They answered him, “We are Abraham’s descendants and have never been slaves of anyone. How can you say that we shall be set free?”
Jesus has just spoken of a bondage which can only be alleviated by gaining knowledge of the truth. This is obviously a spiritual and not a physical bondage, and yet the Jews completely miss His point. Characteristically, their boast is in their relationship with Abraham. This carried with it the accepted benefits that “All Israel are the children of Kings” and that for “the children of Abraham, Isaac, and Jacob, not even Solomon’s feast could be too good for them.” (qt’d in Life and Times…, by Edersheim, II, 172) They were dependent upon their physical descent, which does not greatly impress God. (Mat 3:9) Do we ever let our salvation and our relationship with God rest on anything besides His grace?
Mat 3:9 And do not think you can say to yourselves, ‘We have Abraham as our father.’ I tell you that out of these stones God can raise up children for Abraham.

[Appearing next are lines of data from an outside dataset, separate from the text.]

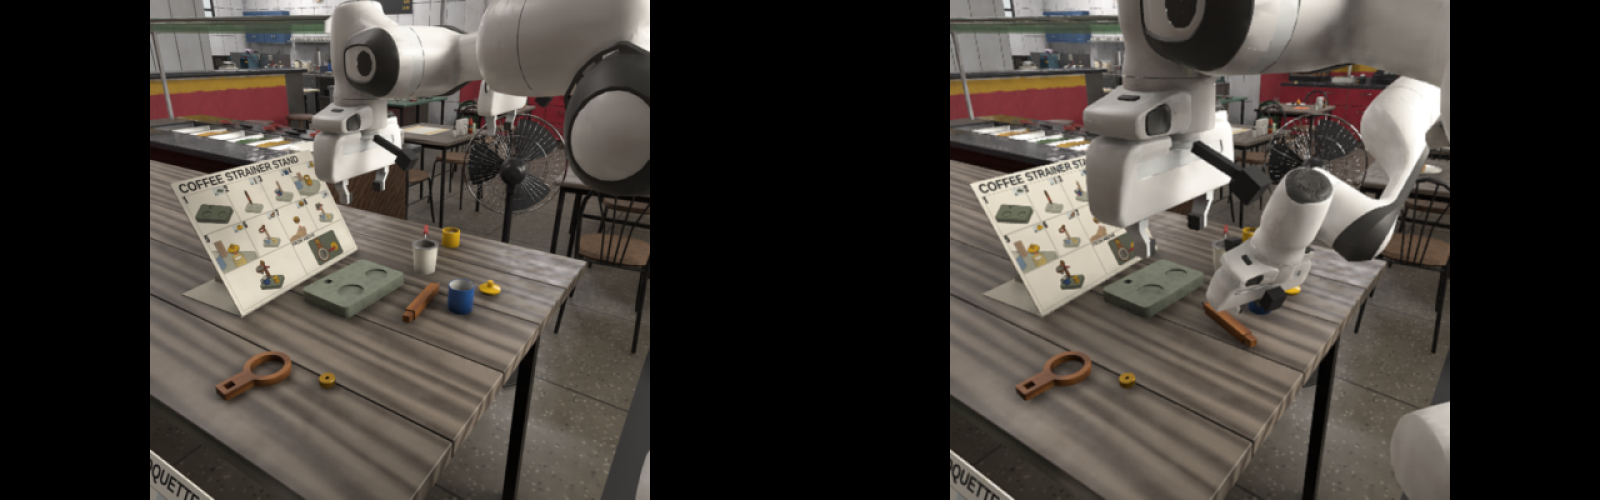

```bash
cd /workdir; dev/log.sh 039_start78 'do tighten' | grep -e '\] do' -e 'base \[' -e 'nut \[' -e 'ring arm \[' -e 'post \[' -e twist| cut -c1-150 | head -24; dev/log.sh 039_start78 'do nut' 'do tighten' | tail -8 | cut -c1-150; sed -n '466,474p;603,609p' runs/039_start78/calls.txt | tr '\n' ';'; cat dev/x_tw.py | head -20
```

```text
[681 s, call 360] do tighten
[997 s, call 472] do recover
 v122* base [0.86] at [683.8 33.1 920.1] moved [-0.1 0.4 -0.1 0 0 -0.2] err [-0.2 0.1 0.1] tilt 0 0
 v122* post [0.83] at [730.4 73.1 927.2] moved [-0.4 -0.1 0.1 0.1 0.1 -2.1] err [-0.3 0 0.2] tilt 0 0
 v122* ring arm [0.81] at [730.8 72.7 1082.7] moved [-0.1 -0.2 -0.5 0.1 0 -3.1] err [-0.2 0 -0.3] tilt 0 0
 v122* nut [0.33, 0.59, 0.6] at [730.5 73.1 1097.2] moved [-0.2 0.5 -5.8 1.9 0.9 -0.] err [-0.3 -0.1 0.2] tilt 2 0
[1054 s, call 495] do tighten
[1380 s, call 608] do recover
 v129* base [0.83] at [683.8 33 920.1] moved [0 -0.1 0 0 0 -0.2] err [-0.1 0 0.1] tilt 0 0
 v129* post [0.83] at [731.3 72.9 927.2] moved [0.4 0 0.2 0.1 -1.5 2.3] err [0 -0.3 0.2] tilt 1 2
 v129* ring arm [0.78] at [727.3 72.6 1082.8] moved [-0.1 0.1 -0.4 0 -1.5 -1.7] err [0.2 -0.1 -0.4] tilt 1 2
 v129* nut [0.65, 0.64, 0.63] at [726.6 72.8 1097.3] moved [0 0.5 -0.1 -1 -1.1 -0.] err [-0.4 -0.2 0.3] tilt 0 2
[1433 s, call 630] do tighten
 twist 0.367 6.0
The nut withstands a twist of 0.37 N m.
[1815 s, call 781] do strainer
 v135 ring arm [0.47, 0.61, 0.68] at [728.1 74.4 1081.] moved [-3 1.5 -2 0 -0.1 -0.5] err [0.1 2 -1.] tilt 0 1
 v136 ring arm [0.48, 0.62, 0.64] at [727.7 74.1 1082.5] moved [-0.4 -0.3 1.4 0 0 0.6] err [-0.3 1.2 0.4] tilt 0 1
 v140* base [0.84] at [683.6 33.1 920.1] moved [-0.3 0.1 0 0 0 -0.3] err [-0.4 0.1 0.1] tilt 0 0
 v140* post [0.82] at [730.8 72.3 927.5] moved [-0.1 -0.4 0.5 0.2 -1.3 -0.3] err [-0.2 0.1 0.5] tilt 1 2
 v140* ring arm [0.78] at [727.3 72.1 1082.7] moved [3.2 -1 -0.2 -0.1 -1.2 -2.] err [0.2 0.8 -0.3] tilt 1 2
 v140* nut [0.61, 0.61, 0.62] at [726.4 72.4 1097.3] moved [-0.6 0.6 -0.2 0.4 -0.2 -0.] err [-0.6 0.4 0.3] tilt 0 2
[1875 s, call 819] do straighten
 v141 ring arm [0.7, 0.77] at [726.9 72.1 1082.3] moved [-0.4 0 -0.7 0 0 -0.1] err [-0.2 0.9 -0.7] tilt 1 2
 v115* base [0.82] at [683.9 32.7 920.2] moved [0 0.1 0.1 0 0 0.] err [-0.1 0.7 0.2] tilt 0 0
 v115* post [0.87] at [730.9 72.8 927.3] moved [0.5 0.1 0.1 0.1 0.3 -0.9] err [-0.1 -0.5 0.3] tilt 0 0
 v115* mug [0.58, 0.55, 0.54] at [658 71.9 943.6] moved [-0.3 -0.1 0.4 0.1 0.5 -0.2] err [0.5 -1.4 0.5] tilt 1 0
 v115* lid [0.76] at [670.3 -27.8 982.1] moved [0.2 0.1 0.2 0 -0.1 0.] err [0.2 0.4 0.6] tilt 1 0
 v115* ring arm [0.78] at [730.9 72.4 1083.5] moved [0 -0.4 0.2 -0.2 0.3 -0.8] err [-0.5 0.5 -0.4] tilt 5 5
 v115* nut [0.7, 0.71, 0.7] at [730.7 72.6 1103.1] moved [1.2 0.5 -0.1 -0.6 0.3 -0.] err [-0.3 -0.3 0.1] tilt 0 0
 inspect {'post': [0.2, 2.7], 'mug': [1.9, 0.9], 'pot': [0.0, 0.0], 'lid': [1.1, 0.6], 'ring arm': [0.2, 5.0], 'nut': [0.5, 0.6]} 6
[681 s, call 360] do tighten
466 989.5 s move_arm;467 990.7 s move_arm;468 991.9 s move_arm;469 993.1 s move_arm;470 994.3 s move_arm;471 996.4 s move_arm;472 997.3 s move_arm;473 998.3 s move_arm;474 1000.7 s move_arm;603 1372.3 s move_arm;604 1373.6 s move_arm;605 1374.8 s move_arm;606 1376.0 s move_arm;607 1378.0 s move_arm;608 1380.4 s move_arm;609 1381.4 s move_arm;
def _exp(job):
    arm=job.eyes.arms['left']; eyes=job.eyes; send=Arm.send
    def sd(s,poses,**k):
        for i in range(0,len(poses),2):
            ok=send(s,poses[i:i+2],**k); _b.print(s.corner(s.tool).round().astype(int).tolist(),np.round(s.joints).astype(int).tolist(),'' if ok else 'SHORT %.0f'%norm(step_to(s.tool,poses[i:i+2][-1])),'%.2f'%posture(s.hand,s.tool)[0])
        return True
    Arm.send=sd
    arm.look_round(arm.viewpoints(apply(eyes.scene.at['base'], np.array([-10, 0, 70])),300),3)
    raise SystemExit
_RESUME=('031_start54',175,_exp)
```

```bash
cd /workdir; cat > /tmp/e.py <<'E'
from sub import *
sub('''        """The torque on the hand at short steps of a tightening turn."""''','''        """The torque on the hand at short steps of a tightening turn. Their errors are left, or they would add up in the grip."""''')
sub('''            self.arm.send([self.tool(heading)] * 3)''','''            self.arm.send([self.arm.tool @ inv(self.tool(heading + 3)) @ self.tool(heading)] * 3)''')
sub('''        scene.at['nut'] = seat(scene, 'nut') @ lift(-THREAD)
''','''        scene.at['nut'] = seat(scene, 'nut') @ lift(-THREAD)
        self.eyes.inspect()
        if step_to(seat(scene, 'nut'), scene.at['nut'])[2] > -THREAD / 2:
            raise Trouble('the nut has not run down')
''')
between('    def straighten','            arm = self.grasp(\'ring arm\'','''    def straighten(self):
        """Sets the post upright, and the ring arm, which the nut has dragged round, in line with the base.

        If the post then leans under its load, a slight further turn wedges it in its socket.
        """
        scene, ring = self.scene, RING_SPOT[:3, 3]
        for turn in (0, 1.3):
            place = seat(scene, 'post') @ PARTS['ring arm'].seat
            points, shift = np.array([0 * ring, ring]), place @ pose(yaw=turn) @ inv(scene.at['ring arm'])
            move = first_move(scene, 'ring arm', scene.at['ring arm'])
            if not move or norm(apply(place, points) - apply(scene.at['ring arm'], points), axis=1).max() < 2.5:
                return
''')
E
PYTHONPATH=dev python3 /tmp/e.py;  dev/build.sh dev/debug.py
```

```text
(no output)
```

The Jews highly valued their freedom and for Jesus to regard them as slaves was an insult. Josephus records this attitude when he was speaking of the followers of Judas the Galilean who “have an inviolable attachment to liberty; and they say that God is to be their only Ruler and Lord.” (Antiquities 18, 1, 6) The Jews boastingly reply to Jesus that they have never been in bondage, but their memory is very short, indeed. They forget that they had worn the yoke of slavery to their neighbors, the Moabites, Ammonites, and Philistines, until God had raised a series of judges to briefly deliver them until their next term of slavery. They also forget that they were conquered and ruled by Assyria, Babylon, Persia, Alexander, the Ptolemies, and the Syrian (Seleucid) kings, and that they were even at that present time in servitude to Rome. But, above this, they totally miss the point of Jesus that even if they had been free from these oppressors, they had never been free from the iron rule of sin.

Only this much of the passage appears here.